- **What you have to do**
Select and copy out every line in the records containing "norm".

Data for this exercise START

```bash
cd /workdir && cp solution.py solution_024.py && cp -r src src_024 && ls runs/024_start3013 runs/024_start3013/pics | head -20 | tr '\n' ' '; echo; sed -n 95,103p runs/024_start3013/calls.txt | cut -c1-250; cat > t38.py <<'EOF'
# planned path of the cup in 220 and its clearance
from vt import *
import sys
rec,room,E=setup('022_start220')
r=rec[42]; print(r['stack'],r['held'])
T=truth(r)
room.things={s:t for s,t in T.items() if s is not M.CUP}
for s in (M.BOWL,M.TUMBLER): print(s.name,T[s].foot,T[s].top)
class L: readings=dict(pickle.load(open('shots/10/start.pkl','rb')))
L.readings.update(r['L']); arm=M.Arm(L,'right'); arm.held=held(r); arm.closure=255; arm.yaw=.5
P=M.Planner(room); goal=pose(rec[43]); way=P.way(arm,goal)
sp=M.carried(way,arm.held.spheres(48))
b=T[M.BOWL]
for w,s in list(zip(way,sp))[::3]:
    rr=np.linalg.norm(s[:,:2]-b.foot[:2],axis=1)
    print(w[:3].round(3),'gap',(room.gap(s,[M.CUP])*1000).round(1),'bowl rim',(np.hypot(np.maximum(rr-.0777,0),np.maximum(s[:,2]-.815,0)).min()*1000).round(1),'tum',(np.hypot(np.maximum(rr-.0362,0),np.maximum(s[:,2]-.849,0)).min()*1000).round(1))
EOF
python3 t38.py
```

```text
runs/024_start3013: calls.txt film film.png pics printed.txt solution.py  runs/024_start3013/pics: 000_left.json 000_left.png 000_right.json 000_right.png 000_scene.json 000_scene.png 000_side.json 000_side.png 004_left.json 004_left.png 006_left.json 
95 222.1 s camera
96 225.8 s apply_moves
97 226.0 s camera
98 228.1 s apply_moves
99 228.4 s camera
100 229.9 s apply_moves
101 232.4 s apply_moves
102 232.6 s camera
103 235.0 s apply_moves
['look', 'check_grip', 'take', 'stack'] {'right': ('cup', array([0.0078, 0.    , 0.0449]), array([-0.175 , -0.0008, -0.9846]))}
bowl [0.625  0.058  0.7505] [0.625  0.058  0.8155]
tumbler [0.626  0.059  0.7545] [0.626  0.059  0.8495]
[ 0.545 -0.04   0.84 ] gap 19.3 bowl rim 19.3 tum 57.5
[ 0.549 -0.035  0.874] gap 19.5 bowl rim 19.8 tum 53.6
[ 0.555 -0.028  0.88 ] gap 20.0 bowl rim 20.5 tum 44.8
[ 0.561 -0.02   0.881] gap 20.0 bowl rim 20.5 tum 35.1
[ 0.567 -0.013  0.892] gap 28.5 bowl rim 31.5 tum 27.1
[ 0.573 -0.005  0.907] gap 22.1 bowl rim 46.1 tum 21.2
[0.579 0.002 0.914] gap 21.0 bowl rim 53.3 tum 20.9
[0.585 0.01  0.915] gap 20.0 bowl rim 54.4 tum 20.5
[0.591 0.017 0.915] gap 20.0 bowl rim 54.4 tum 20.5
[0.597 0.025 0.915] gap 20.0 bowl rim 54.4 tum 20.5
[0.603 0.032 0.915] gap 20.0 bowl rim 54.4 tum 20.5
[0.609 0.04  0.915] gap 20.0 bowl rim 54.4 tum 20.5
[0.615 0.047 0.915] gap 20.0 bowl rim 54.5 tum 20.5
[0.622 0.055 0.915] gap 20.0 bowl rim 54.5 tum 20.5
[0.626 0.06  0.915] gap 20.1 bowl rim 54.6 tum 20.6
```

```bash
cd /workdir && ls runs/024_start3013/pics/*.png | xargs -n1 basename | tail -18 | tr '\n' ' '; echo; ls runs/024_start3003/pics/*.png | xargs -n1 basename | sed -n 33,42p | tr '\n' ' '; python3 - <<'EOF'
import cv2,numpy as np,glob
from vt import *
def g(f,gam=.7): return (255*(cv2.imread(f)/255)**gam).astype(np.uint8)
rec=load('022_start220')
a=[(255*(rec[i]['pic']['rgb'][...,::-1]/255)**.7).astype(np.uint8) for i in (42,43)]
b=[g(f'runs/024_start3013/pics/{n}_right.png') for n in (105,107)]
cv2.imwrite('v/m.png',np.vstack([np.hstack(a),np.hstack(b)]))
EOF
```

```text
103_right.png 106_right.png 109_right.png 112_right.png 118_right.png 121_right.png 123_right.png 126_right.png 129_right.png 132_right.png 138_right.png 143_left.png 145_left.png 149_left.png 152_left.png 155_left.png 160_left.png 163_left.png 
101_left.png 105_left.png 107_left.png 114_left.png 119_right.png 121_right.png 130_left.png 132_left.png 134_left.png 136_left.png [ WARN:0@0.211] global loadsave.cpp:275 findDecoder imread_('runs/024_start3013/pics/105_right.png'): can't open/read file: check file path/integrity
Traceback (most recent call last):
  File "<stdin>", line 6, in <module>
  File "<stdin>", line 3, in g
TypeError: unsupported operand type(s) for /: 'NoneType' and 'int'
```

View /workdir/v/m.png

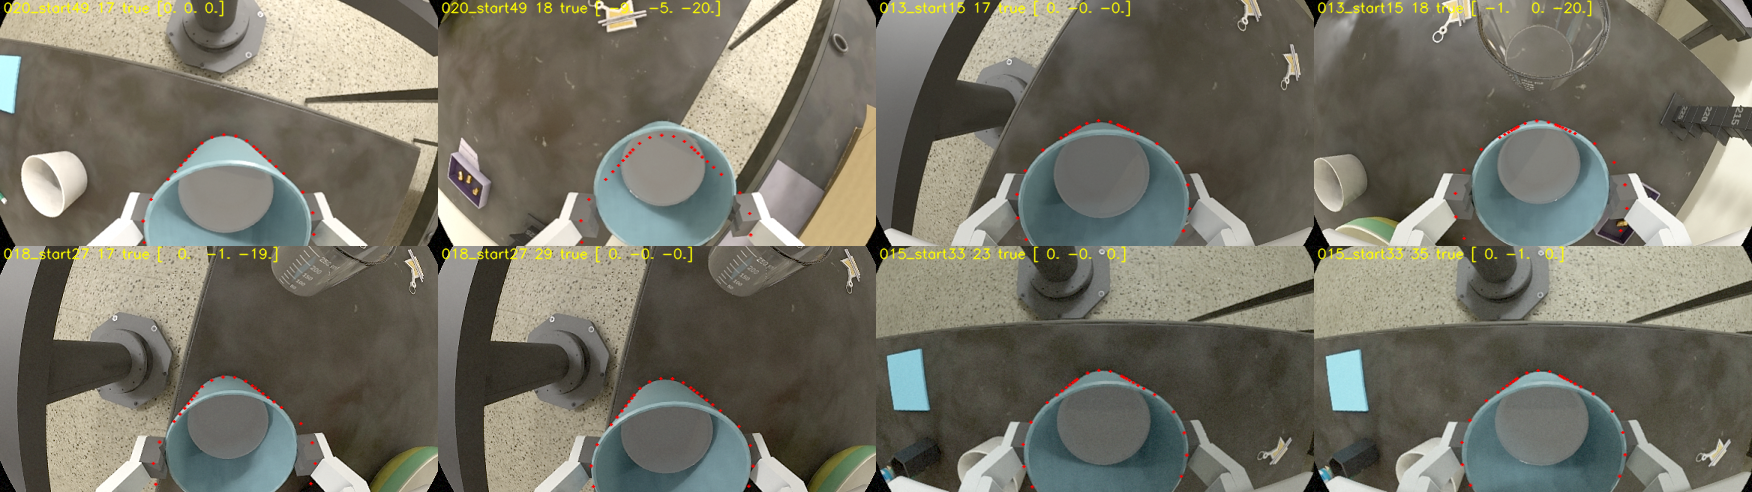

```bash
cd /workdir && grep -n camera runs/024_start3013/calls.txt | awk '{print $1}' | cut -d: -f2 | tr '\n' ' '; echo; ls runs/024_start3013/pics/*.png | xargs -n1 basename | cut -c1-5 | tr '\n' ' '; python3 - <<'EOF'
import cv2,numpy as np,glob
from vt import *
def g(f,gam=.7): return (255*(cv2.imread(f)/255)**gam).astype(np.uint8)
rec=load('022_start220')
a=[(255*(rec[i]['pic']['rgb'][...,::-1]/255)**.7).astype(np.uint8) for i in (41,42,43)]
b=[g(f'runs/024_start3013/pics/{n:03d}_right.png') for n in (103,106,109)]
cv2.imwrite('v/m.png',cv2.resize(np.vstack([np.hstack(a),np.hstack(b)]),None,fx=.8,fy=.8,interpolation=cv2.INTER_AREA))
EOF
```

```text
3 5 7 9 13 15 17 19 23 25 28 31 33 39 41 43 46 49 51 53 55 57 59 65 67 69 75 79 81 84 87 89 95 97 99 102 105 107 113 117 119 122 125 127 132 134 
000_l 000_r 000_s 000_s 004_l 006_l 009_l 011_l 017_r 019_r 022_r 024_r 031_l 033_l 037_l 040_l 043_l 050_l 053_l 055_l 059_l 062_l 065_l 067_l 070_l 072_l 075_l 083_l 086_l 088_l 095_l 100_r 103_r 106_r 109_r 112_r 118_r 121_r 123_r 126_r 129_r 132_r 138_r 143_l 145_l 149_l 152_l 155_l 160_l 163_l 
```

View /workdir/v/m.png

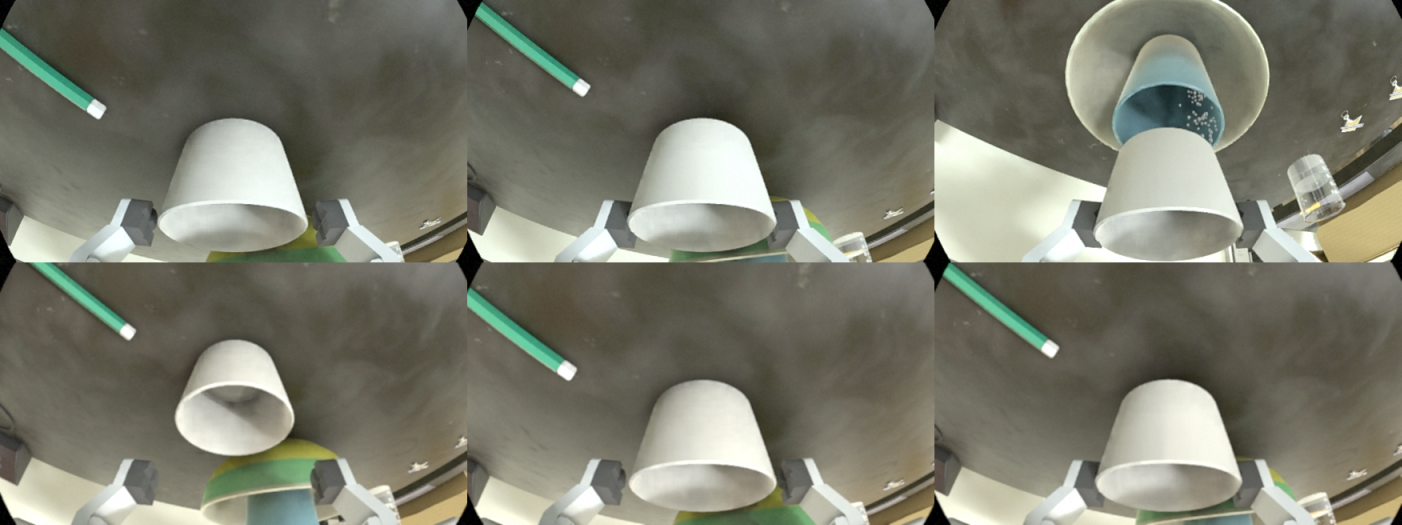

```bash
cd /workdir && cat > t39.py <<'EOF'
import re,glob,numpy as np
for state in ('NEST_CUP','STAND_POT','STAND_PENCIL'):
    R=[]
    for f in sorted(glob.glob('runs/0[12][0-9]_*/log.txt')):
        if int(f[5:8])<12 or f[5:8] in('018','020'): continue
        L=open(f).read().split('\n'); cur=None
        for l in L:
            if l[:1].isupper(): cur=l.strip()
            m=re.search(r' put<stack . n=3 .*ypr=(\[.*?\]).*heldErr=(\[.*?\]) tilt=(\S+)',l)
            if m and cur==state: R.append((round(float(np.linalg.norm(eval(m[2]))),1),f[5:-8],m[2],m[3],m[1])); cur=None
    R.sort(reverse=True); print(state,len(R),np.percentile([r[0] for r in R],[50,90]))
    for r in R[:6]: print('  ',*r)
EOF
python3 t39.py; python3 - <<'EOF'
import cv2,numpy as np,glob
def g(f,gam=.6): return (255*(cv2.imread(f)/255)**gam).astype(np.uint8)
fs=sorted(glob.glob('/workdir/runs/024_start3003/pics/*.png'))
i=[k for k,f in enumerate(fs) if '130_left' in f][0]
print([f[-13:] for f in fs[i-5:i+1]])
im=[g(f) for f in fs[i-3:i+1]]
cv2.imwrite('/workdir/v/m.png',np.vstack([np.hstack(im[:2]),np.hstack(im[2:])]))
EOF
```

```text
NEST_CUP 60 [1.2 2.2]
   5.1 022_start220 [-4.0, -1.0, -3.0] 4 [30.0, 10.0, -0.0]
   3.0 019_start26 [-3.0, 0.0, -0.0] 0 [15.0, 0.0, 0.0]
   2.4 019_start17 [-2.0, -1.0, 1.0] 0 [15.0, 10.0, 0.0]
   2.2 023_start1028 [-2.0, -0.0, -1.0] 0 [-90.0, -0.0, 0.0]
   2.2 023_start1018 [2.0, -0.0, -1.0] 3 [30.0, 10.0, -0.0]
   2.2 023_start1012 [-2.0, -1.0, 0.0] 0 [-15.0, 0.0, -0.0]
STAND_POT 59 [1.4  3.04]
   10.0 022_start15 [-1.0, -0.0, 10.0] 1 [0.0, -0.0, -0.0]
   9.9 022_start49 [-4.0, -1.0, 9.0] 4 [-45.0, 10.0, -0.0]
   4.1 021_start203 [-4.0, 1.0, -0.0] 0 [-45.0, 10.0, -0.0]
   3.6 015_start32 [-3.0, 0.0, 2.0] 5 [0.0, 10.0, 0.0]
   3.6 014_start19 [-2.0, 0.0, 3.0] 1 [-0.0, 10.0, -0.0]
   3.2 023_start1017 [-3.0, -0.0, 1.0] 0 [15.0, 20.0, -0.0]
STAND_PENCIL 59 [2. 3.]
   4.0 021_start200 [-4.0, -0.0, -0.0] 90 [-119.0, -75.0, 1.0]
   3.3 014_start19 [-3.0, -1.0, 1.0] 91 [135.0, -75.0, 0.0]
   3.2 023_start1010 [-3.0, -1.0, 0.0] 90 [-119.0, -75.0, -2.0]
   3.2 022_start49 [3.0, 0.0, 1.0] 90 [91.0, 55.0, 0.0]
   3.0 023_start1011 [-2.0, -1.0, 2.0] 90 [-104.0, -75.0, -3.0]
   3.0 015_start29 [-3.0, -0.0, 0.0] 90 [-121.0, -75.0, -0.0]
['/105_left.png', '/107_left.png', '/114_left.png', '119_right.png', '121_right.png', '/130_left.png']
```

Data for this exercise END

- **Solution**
    rr=np.linalg.norm(s[:,:2]-b.foot[:2],axis=1)
            if m and cur==state: R.append((round(float(np.linalg.norm(eval(m[2]))),1),f[5:-8],m[2],m[3],m[1])); cur=None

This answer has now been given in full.